Very cool
There is one about 100m long in Flagstaff Az, they said the next solar system is to the 100 m scale would be in Los Angeles
Had a look at it coming over just now. Clear sky in Melbourne so an excellent view.
It really is amazing to be able to see it so easily.
Nice bump!
I’ve been at a few BBQ’s over the years when I’ve had an alert giving me a heads up.
Most people are generally blown away by the accuracy of the prediction, at first they kind of don’t believe anything will happen but when it appears it does bring out a childish glee from even the toughest of characters.
Ithaca, New York state, has long had the equivalent, named after local resident Carl Sagan: it leads you from downtown to the Science Centre.
I like that story a lot
That would be the most literal example of “heads up” that I could imagine.
My folks did the coast to coast walk across Britain many years ago and I can remember them showing me photos of the same thing that stretched across many kilometres of the walk.
Ha; went back to my 2008 photos and the audio by Bill Nye the Science Guy currently available on the website used to be accessible via a phone call.

I guess there were more than a few dumb phones still around then.
Wow, I’d forgotten how blurry those days were before they invented HD and 4kUHD.
ISS in space, meh.
Prediciton of when it will fly overhead, oooh aaah.
Russian rocket launches are more spectacular then American ones.

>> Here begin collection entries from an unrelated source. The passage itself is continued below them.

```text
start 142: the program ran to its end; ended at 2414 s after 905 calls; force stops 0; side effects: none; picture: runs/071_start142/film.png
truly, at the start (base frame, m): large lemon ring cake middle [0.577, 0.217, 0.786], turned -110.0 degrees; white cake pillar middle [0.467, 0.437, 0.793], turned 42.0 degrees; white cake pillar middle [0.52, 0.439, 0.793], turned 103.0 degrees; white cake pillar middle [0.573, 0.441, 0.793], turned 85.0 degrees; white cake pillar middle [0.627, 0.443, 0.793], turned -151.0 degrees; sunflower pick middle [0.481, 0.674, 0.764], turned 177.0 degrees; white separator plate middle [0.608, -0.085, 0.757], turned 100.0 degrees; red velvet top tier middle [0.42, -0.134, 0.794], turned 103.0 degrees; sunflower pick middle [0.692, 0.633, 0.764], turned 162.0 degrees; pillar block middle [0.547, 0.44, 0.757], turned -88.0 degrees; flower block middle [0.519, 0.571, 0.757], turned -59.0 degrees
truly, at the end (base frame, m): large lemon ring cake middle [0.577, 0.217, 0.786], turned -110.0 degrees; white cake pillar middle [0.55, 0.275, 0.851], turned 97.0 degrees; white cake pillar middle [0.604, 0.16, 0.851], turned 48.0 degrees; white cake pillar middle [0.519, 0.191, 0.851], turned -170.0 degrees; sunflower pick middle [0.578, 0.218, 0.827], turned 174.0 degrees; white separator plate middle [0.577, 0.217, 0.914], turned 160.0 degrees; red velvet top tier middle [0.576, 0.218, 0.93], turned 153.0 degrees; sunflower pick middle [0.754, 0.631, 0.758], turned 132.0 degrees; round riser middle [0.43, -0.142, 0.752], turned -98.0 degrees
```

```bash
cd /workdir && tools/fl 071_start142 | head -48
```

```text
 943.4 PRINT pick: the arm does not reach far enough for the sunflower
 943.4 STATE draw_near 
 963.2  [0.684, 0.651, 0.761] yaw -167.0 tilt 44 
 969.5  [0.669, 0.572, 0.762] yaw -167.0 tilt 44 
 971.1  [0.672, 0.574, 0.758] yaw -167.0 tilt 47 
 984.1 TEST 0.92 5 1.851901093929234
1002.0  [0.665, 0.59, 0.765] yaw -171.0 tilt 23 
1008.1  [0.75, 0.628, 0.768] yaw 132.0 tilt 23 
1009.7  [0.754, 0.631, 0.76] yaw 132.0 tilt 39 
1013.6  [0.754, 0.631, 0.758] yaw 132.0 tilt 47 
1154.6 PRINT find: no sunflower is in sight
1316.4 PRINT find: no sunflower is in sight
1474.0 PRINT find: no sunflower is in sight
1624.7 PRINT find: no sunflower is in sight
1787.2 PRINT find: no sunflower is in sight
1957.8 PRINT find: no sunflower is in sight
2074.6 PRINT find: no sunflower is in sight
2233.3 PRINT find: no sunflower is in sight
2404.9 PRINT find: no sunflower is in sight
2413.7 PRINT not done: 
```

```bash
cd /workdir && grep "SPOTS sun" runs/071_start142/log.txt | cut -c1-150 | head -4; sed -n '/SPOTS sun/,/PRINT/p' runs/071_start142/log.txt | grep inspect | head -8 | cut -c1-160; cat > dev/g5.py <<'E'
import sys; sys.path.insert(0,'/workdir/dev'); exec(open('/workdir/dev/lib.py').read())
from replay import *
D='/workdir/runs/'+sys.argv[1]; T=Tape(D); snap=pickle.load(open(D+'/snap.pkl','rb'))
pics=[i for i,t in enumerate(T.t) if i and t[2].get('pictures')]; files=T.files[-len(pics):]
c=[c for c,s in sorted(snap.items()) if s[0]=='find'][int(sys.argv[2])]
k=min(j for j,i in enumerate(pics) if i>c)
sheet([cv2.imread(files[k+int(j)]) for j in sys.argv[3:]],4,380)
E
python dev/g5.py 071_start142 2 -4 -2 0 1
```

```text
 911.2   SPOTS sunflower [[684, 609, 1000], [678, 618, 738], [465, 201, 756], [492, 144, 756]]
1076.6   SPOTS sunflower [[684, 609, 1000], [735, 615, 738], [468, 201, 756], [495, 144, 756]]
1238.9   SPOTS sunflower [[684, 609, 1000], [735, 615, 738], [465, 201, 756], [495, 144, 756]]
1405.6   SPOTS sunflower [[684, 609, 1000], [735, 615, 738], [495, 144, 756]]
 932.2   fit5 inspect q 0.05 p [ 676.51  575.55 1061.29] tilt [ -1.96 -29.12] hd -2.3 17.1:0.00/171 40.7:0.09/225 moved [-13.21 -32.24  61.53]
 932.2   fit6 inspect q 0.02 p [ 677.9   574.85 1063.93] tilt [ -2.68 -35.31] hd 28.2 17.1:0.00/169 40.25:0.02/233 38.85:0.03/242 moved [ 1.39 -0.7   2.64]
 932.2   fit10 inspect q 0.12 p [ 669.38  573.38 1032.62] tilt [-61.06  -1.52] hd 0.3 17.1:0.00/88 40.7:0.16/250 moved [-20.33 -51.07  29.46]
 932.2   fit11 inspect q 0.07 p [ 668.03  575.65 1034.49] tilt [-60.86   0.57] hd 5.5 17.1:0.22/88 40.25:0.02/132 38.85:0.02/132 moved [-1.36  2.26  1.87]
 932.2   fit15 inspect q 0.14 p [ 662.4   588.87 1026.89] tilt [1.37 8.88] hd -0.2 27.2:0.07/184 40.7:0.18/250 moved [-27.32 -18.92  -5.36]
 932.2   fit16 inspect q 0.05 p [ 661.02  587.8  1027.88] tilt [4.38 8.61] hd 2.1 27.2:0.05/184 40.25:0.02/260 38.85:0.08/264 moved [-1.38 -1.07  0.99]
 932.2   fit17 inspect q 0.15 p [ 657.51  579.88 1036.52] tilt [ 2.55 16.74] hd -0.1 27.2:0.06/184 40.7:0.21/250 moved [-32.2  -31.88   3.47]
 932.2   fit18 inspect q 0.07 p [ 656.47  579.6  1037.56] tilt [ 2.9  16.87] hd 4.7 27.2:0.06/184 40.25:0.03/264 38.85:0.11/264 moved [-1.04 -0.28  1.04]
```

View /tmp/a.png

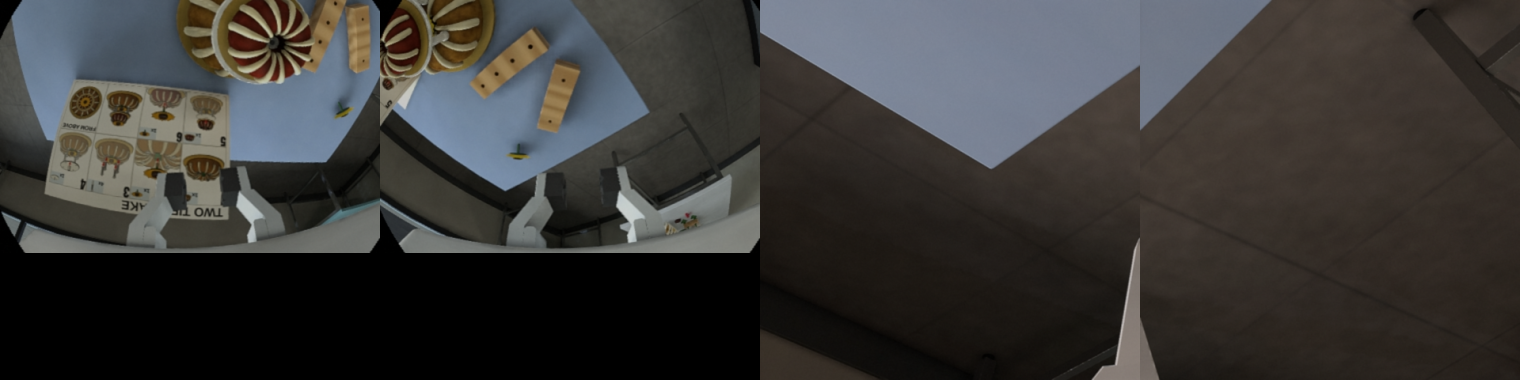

Just prettier to look at.
For those interested
The new space weather hub being set up in Adelaide
Captain kirk is going to space how cool.
I like the info about the Parker Solar Probe that’s on its way to the sun. It will approach the suns surface going to within 3.8 million miles away from the sun’s surface!
At that distance the probe will need to withstand temperatures of;
1,377 degrees celcius!
Has anyone got any Australian Research & Space Exploration merchandise?
I have a JAXA hat and tshirt.
That’s all my space merch.
Just read that the DSS Antenna in Canberra is now the sole means of communicating with Voyager 2, after it was offline for more than half of 2020. V2 is now at 128 astronomical units from earth. V1 is 154 AU (14.3 Billion Miles) . 21.5 light hours to signal V1 …
V1 is expected to reach the “Oort cloud” (if it exists) in 300 years, and take 30,000 years to pass through it!! These distances are hard enough to fathom. Then you consider that at 34,000 miles per hour, in 300 thousand years it will pass roughly 1 light year from another star.
Both Voyagers are expected to run out of power in a few years, 2025 at the latest. Which is a great pity, for some reason I’m fascinated by just how far these things make it. Unless they collide with something, they’ll always be the furthest manmade objects in the universe (barring new propulsion tech) as New Horizons (the mission sent to Pluto) has a lower speed and will never catch them.
NASA should take the lead from all those pissant companies and blame that on covid-19.